C’est vrai, ils se trompent rarement. Mis à part un taux d’abstention surévalué et un vote FN sous-évalué, les résultats d’hier soir du premier tour de l’élection présidentielle sont la copie conforme de ce que les instituts de sondage nous infligent depuis des semaines : Hollande grand favori, Sarkozy à la bagarre, Le Pen sur le podium, Mélenchon raflant à Bayrou le statut de trublion, les six autres inexistants, pour tout dire un brin grotesques – en 2017, je suggèrerai à mon boucher de se présenter, sa bavette est super.
Ils se trompent rarement, mais on ne va pas les applaudir. Leur dictature pose question. Les sondages influent sur la façon même de mener une campagne.
Deux exemples :
– en 2007, Sarkozy avait droitisé sa campagne pour « siphonner » – il ne s’en était pas caché – les voix du Front National, donné à 20 % d’intentions de vote, fin 2006. En clair, sa campagne victorieuse de l’époque a été échafaudée EN FONCTION des sondages, et non de convictions propres. La « racaille » qu’il a promis de « nettoyer au Kärcher » ? Pure stratégie d’OPA sur le FN. Sarkozy n’a que faire des cités, il n’y a jamais mis les pieds sans caméra à ses côtés. Ce qu’il a réussi en 2007, il l’a raté ce coup-ci. On ne prend pas les gens pour des cloches deux fois d’affilée.
– Cette année, Hollande ne se rapproche pas de Bayrou car ce dernier était plus bas dans les estimations qu’en 2007. Le PS ne semble donc pas avoir besoin de lui pour l’emporter. L’ouverture se limitera à ce que la gauche française sait faire en la matière : en cas de victoire, il y aura des hollande boys, des strauss-kahniens, des fabiusiens, des aubrystes et des royalistes au conseil des ministres.

Les sondages sont-ils une photo fidèle, ou, à force d’omnipotence, ne participent-ils pas à créer la réalité qu’ils sont censés simplement refléter ? Nous informent-ils, ou en sommes-nous les otages ? Mélenchon a-t-il monté parce qu’il a créé une adhésion ou parce que le fait de dire qu’il monte engendre une dynamique autour de sa personne ? Sans cette boussole des temps modernes, ce GPS des urnes, quel serait le parfum d’une grande élection démocratique ? Où iraient et que diraient les acteurs du jeu – électeurs, candidats, journalistes ?
Nous vivons avec les sondages, ils sont presque devenus nos amis. Mais il est des amis très intéressés. Ces amis-là, aux prénoms étranges (TNS Sofres, Ipsos, BVA, Louis Harris 2, OpinionWay…), alimentent les sujets de conversation, depuis les états-majors des grandes formations politiques jusqu’au café du coin, en passant par les salles de rédaction et les repas avec la belle-famille.

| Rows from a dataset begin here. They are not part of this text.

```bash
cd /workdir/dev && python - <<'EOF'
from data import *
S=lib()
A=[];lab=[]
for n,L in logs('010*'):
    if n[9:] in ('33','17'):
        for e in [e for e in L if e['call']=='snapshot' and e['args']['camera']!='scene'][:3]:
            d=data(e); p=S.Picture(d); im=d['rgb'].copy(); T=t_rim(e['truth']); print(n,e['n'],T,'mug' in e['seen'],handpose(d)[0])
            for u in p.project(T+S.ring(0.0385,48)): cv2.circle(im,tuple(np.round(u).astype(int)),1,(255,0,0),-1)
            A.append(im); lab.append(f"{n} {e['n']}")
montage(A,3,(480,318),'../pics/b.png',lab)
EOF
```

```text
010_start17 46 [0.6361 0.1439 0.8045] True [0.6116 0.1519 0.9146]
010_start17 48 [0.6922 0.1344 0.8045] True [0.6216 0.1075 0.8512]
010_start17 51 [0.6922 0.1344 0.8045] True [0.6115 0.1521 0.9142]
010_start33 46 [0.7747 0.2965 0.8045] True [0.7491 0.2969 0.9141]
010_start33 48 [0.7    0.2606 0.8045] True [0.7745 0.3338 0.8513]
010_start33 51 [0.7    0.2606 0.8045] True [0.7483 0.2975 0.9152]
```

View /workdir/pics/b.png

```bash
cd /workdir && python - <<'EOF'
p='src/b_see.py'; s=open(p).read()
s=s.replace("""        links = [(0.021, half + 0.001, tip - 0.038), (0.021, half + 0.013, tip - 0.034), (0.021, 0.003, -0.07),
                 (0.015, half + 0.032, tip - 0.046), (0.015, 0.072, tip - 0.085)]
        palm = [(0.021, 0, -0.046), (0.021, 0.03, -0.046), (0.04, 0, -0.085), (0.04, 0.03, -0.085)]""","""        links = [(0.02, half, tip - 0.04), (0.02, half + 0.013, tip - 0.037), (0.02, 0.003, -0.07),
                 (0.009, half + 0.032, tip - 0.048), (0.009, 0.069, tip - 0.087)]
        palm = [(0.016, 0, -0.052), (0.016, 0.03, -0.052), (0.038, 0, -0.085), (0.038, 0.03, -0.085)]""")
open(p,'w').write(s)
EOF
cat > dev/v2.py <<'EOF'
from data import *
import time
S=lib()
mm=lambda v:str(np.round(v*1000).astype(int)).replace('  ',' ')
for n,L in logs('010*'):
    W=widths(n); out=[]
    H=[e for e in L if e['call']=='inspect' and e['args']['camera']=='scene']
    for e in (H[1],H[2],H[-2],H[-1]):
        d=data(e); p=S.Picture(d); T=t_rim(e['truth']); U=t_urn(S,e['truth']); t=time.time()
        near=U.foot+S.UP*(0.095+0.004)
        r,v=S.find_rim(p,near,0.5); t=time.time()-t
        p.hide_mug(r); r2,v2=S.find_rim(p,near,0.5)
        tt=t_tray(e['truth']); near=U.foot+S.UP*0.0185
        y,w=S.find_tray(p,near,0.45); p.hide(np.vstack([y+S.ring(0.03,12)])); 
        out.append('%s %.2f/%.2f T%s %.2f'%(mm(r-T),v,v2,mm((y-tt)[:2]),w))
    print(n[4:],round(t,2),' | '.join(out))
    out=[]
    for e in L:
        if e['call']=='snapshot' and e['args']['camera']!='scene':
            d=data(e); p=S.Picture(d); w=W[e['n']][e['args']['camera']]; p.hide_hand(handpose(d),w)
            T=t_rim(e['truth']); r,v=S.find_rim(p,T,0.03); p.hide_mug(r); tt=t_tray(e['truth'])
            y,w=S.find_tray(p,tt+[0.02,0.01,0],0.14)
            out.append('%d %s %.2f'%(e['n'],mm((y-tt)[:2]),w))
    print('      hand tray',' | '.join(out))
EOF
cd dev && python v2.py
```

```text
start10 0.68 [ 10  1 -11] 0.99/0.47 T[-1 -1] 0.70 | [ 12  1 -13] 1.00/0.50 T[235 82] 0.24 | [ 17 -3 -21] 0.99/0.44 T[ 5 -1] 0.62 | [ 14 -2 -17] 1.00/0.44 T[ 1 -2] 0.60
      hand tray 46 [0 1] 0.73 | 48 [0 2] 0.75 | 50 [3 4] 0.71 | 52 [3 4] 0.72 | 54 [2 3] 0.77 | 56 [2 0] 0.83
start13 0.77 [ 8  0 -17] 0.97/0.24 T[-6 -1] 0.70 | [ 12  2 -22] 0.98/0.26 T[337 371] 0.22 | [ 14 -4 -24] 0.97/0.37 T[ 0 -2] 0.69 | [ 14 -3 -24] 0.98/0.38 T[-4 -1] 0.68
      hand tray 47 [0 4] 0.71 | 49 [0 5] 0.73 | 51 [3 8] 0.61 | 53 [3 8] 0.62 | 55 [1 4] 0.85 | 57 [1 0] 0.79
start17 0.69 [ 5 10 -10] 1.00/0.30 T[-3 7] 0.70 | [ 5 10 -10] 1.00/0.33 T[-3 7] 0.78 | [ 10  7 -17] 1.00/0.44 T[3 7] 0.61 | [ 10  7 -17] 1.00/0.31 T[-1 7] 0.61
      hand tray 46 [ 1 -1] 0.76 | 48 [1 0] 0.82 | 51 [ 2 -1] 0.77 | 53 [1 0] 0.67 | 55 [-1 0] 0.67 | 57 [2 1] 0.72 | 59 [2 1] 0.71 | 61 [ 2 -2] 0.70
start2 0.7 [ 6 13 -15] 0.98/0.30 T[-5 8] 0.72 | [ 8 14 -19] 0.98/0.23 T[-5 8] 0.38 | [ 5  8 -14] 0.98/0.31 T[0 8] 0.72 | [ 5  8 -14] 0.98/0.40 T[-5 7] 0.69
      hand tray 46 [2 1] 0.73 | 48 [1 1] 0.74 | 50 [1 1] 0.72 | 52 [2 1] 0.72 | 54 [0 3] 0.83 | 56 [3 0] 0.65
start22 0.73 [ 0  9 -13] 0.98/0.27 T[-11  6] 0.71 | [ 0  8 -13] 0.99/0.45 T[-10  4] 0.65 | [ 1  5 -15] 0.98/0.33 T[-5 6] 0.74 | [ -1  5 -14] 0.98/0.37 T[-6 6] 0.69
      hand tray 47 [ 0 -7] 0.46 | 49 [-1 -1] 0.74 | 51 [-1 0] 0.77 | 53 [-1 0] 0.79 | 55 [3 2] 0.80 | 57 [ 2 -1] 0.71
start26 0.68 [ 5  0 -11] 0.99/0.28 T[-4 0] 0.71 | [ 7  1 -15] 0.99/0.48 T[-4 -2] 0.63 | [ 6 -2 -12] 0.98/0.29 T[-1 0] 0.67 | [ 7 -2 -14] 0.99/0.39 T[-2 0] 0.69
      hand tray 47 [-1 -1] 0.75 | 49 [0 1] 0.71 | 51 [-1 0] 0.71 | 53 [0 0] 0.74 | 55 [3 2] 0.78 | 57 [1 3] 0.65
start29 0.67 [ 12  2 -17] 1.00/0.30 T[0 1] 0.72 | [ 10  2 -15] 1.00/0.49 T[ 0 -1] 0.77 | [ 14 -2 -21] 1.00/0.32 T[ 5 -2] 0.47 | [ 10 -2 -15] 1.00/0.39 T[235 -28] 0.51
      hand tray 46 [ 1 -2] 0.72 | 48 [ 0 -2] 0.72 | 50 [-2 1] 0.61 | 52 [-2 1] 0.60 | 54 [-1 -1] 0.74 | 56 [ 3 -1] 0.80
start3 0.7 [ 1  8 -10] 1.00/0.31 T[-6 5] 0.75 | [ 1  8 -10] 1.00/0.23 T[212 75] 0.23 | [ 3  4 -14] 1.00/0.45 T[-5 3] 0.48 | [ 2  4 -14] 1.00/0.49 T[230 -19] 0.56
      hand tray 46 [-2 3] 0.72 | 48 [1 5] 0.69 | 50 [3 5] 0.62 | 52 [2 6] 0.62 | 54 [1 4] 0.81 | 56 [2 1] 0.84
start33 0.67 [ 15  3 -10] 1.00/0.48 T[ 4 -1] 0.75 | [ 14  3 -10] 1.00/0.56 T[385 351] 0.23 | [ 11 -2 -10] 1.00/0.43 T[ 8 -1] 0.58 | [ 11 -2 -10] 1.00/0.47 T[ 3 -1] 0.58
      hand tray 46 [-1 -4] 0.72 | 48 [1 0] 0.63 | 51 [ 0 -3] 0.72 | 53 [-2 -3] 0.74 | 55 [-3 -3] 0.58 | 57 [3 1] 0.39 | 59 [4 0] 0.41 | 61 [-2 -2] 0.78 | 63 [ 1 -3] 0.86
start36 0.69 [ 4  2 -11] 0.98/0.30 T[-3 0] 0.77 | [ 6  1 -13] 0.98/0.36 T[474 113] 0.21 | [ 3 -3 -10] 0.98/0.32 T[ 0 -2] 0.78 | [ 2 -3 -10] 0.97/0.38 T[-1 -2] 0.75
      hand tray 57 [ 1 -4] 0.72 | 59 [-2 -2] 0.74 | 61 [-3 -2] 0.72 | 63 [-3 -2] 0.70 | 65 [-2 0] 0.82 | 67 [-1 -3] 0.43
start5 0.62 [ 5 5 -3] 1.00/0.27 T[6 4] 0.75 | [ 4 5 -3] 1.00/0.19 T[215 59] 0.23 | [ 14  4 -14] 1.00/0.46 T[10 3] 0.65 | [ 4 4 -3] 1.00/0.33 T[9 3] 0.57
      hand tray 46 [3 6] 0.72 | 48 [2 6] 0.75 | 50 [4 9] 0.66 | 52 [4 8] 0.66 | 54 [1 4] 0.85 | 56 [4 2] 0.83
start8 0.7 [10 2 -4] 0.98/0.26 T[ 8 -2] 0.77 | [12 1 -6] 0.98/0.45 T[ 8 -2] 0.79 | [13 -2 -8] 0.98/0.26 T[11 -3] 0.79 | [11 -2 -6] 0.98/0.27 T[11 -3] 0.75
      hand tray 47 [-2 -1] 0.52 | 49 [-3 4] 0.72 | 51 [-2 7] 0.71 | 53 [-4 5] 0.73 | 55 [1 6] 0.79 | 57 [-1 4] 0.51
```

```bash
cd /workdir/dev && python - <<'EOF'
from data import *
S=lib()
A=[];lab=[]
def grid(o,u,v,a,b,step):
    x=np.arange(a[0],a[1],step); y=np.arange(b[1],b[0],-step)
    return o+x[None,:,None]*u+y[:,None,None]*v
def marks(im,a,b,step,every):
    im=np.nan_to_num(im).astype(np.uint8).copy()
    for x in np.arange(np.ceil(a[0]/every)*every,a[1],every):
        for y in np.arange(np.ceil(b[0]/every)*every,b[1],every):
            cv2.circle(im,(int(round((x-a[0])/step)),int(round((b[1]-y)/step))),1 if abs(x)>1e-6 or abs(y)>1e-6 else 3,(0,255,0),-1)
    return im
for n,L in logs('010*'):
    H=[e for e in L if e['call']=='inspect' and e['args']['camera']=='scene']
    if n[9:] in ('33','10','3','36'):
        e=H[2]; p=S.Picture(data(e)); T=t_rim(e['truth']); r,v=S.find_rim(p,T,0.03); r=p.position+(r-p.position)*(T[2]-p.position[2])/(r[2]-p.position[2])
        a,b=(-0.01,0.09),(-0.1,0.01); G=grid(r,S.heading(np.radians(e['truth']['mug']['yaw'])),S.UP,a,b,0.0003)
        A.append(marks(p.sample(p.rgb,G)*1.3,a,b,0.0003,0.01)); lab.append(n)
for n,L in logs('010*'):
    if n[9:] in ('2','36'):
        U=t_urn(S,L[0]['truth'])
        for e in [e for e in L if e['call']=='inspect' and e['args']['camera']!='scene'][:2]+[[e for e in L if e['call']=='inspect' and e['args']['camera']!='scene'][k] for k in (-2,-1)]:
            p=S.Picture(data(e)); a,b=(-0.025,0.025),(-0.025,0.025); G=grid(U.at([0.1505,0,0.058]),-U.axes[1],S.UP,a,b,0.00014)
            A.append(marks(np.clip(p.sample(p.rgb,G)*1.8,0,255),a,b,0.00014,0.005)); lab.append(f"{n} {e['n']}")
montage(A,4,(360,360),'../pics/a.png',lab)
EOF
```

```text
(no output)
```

S’extirper de leurs filets, c’est le meilleur remède aux spéculations d’arrière-boutique, aux alliances ou propositions loufoques de dernière minute. Moins de marketing et de conseils en communication. Retour des convictions. Et pour tous, une délicieuse navigation à vue, avec comme seul repère l’écoute de son âme et le devoir de penser par soi-même. Je vais me reconvertir dans la science-fiction, moi.